The problem exists in some products when intended contact with the enclosure is insulated by paint. Every Astron PSU I opened around 2010 had that fault -- the power line green wire was soldered to the mounting lug of an old-fashioned terminal strip that was insulated from the chassis by paint, AND V-, which was properly floated on the circuit board, was, by default bonded to that lug. I'd seen reports that these supplies could be unstable; now, I knew why! I published this on my website at that time in this app note, which W4TV, W8JI, and I discussed at the time. For the products he sold that needed 12VDC, he urged users to run them from a 12V wall wart rather than the DC buss.

http://k9yc.com/PowerSupplyBondingAndAudioDistortion.pdf

And there's ignorance of the issue, in large part due to "Balkanization" of electronics education by specialization. So much of the industry is dominated by those with digital and computer training; only when Johnson and Graham published two important books analyzing microstrip and stripline as transmission lines did that classic discipline enter their universe. Henry Ott introduced me to "High Speed Digital Design" and "High Speed Propagation," sub-titled "A Handbook of Black Magic" and "Advanced Black Magic" in a 3-day EMC class I took from him around 2003. I may have been the only analog guy in a class of 20-25 engineers, and at 62, probably the oldest.

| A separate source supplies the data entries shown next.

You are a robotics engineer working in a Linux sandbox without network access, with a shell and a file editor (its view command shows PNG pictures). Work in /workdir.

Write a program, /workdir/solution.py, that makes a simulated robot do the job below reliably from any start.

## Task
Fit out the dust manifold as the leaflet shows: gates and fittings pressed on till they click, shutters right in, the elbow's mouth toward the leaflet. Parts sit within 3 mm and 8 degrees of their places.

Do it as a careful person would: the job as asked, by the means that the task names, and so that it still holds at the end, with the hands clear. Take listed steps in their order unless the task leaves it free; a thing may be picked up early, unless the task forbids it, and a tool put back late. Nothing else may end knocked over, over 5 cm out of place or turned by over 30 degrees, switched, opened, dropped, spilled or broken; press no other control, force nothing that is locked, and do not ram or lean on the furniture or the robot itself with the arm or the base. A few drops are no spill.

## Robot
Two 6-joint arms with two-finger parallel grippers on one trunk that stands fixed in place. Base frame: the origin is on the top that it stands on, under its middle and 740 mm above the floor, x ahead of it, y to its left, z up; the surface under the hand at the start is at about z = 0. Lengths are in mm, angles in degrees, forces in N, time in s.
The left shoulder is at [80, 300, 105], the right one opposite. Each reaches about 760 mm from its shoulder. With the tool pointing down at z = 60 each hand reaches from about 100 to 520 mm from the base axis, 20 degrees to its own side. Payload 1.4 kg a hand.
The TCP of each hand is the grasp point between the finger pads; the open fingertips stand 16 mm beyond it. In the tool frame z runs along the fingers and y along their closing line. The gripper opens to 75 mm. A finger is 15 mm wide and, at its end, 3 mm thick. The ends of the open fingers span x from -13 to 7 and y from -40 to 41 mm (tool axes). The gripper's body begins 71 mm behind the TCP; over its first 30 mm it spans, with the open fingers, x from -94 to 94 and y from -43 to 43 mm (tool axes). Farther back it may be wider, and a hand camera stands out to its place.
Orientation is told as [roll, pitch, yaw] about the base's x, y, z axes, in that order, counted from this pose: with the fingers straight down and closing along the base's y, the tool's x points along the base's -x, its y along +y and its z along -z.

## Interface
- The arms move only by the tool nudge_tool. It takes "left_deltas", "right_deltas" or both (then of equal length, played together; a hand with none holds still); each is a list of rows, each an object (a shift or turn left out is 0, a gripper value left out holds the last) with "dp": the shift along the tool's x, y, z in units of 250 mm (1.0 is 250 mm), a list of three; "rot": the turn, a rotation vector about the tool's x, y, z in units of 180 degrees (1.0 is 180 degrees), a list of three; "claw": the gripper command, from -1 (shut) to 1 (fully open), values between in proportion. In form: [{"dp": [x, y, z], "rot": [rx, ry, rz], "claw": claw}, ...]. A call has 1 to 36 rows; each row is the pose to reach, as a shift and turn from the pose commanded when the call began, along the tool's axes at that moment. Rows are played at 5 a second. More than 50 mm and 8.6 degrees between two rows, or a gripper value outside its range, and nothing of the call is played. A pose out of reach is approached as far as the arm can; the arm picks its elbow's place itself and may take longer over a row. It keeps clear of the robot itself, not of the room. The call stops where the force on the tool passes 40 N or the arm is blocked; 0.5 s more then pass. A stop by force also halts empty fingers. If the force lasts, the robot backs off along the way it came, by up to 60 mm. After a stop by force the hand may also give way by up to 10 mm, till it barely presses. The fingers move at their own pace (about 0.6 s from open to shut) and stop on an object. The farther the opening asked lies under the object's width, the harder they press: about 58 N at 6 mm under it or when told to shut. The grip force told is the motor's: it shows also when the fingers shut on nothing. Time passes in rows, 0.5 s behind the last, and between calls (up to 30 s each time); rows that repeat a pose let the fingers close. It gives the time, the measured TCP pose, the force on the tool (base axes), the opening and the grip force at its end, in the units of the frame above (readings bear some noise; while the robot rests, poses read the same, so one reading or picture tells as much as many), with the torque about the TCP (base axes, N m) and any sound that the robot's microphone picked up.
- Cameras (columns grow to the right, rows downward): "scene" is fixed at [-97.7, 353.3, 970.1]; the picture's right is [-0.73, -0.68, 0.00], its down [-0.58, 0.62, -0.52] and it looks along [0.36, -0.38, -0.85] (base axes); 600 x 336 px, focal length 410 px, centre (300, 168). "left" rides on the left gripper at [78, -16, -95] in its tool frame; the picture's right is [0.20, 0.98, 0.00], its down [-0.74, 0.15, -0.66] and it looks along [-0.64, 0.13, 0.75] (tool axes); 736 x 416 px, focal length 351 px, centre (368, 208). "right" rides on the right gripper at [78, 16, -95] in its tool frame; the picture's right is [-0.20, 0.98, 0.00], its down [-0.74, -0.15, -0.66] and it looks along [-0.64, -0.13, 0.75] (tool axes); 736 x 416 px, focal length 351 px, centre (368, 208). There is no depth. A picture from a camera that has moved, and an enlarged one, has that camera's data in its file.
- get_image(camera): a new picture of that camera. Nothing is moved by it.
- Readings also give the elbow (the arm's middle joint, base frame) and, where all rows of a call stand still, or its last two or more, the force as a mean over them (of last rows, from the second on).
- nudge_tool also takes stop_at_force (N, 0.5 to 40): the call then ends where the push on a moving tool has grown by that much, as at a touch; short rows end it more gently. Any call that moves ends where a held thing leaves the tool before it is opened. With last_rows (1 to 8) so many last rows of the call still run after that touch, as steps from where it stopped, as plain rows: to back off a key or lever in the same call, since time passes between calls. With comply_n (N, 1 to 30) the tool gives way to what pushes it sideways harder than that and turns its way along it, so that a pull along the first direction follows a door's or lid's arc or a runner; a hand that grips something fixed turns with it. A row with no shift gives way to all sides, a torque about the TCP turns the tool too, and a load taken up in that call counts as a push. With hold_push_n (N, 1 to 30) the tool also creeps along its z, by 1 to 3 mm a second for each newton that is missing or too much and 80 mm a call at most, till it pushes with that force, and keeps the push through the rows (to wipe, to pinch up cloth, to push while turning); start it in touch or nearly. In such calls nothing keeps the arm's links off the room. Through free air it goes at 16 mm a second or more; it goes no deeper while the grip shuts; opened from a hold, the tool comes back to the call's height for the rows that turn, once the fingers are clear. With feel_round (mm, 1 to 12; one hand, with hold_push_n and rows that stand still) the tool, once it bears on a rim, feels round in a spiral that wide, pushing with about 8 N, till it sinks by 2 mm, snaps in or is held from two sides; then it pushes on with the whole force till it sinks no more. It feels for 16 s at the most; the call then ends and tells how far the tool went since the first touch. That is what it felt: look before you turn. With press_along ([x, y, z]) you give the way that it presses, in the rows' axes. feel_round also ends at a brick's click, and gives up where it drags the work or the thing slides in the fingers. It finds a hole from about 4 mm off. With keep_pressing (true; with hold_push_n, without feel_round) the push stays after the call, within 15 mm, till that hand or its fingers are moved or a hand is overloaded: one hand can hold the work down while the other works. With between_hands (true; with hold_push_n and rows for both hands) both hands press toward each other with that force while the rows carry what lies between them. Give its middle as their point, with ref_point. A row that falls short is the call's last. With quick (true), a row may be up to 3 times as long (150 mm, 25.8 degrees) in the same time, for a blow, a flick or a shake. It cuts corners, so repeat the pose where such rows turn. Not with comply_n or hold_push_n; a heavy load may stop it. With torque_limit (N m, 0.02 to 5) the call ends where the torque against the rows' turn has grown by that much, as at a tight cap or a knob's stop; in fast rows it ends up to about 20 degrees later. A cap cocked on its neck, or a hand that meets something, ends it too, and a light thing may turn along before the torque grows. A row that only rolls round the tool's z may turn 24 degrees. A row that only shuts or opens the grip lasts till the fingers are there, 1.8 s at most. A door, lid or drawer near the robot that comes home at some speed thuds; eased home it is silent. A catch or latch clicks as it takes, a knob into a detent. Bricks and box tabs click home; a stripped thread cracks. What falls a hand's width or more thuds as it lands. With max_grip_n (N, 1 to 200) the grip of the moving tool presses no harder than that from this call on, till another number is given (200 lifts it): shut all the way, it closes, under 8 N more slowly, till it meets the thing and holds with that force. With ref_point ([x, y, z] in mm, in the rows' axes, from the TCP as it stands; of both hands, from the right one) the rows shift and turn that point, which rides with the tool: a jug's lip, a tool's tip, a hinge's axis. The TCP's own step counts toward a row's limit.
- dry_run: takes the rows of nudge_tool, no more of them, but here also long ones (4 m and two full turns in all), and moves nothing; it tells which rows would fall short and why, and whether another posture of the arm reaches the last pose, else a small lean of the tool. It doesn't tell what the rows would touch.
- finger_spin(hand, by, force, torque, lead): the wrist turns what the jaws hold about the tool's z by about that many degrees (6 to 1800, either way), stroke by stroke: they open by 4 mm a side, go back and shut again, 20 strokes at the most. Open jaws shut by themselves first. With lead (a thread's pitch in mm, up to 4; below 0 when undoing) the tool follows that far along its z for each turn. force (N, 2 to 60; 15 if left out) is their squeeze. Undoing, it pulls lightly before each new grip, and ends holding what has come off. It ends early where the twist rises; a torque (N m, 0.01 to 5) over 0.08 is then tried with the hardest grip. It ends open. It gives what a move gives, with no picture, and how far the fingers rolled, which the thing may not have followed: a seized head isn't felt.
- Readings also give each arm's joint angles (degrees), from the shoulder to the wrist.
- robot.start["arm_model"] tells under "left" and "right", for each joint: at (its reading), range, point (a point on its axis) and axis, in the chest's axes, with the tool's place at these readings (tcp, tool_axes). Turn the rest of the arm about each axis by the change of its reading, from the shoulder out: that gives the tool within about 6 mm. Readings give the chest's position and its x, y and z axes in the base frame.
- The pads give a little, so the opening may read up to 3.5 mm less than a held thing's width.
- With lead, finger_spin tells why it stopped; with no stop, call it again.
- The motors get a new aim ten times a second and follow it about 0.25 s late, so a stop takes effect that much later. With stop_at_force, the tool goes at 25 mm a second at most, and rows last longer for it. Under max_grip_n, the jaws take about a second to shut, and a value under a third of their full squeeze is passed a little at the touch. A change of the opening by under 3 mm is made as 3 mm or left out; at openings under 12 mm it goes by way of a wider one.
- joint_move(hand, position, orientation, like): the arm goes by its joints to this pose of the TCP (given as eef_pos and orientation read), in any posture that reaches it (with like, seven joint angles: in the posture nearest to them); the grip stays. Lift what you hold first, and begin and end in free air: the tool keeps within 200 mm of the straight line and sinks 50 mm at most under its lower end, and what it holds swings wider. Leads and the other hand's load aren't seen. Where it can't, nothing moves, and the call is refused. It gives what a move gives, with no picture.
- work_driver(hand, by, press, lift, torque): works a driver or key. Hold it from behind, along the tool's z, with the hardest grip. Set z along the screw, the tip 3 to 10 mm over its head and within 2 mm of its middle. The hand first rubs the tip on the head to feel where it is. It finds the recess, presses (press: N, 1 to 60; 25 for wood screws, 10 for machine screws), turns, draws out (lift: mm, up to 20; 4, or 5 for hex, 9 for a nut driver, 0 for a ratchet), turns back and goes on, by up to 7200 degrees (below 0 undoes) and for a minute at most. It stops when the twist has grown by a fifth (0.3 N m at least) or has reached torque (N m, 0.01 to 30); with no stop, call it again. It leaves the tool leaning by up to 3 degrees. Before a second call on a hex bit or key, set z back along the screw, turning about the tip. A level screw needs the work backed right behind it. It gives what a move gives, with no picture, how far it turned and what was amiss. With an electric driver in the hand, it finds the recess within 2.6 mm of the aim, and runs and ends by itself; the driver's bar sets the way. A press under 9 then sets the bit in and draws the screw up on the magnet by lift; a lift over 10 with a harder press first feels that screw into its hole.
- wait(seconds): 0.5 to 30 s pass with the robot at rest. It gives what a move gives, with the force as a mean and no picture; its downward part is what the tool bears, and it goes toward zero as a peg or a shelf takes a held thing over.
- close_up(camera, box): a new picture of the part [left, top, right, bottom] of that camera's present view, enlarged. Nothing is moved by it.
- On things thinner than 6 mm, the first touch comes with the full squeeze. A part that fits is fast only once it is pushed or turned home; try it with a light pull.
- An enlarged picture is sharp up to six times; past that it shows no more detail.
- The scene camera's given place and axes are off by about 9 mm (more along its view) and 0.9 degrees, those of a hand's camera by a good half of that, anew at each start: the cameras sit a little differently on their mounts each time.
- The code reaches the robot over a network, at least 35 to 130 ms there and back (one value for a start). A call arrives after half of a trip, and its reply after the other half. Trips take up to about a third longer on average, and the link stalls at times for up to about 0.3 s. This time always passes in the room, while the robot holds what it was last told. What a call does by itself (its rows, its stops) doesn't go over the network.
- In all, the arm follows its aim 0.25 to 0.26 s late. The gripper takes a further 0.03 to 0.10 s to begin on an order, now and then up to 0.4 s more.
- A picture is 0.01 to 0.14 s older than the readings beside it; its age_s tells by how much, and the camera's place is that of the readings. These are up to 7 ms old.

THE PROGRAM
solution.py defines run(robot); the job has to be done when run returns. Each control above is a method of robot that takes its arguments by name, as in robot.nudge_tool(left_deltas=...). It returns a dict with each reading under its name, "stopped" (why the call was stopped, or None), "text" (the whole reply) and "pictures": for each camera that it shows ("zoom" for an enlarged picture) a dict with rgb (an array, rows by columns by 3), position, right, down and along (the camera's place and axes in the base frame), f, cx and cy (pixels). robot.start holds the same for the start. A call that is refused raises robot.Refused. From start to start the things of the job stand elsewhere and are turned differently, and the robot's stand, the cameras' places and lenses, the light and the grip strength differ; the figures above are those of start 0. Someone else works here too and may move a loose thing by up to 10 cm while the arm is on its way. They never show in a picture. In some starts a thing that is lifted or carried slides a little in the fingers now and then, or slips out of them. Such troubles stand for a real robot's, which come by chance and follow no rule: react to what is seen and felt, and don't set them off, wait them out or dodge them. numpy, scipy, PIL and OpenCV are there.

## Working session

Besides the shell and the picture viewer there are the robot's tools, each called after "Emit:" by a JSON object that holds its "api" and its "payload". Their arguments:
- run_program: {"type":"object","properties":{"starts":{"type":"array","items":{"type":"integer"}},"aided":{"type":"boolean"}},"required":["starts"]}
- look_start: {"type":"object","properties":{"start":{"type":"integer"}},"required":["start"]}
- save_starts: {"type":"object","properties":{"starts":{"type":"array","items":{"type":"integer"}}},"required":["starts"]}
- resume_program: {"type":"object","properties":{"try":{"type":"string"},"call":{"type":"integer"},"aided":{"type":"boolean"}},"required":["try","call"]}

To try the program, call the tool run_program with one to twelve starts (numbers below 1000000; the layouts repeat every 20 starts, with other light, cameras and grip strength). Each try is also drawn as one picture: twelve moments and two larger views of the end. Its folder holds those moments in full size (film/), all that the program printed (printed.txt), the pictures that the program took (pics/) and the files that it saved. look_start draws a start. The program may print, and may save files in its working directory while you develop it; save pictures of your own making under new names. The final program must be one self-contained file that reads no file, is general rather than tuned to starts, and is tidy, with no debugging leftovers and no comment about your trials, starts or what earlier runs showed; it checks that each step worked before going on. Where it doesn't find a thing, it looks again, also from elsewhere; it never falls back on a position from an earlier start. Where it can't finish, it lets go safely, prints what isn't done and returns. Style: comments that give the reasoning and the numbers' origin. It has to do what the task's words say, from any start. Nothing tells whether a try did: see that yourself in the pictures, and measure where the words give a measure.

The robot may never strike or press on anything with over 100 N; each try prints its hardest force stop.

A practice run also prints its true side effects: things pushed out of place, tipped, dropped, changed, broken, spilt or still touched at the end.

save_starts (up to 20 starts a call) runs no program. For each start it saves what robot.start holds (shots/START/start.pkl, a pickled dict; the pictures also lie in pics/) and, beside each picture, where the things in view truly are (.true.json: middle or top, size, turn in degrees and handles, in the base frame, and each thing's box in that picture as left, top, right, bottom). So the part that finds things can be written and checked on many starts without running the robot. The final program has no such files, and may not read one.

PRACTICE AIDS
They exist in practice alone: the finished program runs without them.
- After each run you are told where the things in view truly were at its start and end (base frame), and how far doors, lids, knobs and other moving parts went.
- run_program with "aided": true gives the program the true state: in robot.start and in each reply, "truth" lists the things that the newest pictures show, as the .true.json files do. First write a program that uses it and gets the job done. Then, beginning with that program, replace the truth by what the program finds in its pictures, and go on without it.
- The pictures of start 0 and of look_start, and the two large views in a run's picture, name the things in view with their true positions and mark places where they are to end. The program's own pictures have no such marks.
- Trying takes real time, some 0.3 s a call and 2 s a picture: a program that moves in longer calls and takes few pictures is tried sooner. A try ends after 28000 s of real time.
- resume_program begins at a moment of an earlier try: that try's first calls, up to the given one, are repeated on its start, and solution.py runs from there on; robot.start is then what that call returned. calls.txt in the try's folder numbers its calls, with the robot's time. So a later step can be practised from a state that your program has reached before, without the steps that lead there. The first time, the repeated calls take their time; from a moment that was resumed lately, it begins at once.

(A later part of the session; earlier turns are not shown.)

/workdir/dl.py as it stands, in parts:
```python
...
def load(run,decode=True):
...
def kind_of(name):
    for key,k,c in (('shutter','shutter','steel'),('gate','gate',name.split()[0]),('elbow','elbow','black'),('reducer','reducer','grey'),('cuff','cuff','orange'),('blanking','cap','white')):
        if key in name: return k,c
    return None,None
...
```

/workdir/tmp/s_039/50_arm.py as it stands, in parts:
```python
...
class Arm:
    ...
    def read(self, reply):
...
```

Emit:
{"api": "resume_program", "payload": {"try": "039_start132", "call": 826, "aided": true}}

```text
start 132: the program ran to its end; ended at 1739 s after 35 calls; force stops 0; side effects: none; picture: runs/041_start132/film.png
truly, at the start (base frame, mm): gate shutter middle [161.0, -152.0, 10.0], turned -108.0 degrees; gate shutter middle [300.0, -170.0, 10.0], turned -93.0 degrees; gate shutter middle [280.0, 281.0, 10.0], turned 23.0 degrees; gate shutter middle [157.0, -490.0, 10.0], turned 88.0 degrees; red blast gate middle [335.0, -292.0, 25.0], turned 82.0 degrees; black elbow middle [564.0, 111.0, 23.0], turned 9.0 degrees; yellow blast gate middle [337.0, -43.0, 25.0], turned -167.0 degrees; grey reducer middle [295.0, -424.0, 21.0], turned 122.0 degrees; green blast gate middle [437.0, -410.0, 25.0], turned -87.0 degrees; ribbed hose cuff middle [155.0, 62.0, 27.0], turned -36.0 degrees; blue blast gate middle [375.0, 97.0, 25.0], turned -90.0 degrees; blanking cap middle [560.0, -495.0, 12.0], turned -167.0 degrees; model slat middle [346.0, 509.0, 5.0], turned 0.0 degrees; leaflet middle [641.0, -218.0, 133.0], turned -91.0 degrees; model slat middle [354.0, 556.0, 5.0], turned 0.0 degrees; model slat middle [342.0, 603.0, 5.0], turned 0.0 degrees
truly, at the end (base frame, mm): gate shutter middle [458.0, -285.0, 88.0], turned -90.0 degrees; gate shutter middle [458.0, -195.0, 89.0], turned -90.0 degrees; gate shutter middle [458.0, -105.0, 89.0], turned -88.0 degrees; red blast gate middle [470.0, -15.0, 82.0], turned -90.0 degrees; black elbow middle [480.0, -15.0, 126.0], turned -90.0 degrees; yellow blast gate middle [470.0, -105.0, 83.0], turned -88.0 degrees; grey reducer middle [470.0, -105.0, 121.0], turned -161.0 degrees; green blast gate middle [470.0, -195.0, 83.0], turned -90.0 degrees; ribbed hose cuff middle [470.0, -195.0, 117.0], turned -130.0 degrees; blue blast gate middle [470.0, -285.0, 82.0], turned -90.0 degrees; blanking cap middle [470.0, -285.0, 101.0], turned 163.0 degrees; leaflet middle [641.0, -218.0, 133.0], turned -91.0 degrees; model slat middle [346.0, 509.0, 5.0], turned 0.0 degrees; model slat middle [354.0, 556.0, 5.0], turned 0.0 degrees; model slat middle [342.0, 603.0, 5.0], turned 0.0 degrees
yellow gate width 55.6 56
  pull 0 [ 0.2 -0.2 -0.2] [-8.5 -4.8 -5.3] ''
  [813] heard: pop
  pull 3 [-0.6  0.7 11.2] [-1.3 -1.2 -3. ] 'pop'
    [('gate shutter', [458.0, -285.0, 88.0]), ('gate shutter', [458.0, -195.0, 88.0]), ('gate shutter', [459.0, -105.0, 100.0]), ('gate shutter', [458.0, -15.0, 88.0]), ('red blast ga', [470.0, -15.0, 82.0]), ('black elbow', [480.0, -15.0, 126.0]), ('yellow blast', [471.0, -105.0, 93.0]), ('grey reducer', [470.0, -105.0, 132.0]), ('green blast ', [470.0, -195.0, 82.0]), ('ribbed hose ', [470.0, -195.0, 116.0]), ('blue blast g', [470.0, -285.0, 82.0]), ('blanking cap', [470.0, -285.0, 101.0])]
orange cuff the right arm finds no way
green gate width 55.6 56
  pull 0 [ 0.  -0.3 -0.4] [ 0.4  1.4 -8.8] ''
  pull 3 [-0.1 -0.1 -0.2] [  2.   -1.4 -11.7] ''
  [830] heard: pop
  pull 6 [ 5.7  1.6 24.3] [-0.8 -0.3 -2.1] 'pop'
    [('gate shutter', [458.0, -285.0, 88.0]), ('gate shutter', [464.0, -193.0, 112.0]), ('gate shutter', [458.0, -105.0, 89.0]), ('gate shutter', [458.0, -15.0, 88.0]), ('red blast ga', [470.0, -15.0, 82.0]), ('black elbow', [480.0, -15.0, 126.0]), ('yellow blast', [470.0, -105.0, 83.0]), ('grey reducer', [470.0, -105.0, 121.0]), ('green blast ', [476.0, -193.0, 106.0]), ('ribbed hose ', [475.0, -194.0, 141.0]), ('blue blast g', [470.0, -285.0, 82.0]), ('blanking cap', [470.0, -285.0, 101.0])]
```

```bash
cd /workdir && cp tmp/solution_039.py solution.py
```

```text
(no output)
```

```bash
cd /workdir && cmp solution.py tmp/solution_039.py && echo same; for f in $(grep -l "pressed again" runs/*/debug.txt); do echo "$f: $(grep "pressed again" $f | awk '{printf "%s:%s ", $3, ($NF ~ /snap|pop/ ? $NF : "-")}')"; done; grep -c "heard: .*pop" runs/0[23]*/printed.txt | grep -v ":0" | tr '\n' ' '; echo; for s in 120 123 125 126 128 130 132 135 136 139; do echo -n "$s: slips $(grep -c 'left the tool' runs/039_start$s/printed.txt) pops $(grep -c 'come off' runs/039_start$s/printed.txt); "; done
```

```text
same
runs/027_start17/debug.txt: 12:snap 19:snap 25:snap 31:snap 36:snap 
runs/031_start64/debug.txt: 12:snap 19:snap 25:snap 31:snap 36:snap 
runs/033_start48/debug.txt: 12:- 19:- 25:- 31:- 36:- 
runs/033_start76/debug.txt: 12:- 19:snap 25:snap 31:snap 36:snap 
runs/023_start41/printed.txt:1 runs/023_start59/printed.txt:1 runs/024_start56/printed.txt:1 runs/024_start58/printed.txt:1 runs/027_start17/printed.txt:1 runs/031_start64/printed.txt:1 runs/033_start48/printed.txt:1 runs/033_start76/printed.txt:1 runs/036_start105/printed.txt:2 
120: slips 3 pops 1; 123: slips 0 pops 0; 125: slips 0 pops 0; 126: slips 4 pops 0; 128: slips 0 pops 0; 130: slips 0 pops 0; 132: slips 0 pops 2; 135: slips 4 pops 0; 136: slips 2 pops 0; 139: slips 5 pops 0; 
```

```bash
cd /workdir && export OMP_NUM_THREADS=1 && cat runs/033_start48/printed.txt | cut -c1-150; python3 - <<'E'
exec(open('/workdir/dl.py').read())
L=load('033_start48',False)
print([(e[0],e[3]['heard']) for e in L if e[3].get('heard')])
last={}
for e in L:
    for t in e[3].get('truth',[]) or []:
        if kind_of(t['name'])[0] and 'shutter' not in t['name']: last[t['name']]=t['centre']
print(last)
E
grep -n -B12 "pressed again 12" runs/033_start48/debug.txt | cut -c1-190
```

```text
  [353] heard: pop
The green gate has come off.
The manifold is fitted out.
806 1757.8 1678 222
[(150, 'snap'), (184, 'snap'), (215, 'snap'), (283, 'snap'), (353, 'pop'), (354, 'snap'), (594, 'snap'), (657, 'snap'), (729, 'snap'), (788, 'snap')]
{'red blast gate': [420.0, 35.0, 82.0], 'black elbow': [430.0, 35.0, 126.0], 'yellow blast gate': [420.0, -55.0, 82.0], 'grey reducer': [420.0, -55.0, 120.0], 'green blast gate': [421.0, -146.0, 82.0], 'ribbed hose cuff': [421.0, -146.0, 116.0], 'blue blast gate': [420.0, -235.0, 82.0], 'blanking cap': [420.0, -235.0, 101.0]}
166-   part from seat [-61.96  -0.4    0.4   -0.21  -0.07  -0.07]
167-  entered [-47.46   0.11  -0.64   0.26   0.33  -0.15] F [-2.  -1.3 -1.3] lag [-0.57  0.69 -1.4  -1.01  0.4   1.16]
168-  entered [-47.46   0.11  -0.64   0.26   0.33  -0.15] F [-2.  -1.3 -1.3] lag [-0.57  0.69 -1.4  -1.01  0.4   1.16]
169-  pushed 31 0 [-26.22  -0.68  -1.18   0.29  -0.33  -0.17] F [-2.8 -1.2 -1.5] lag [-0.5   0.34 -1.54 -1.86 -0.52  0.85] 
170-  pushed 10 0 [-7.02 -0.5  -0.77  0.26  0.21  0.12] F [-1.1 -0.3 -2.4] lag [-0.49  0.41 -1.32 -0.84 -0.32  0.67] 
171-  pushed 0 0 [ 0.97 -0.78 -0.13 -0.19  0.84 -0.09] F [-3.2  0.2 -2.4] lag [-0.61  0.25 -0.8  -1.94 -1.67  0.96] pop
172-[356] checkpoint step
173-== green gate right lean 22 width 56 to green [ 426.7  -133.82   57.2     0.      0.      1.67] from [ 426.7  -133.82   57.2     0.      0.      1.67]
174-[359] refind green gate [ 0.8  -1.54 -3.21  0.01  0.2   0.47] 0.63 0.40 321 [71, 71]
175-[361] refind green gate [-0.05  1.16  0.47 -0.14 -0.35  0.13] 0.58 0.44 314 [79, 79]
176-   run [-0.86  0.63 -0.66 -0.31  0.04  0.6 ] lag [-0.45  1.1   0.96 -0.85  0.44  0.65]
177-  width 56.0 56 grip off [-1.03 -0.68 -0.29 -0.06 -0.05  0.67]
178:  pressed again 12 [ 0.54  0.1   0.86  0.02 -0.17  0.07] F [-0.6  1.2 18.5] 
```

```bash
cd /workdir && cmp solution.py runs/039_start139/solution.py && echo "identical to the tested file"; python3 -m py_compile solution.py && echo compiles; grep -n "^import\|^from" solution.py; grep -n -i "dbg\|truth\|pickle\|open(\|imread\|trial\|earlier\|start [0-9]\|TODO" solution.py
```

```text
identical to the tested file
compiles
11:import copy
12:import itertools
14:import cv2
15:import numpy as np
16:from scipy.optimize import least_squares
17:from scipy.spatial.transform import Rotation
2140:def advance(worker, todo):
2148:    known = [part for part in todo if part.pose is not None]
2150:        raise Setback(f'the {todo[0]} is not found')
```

Pro audio is the only part of the industry that I'm aware of that cleaned up their act, based on an important EMC papers session at an AES convention in Los Angeles in 1994, all of them published in the June '95 Journal of the Audio Engineering Society. It became the most re-printed edition of the Journal, and manufacturers all adopted the practices raised by the 6-8 presenters. One of them, an engineer at Rane Corp, a manufacturer based in the Pacific Northwest, showed the problem in their gear. A few years later they reported that their support calls for hum, buzz, and RFI were reduced by a factor of 25 or more after they made running production changes throughout their product line. When Neil Muncy published his paper on Pin One in 1994, every product on the very large exhibition floor had Pin One Problems; ten years later, almost none did.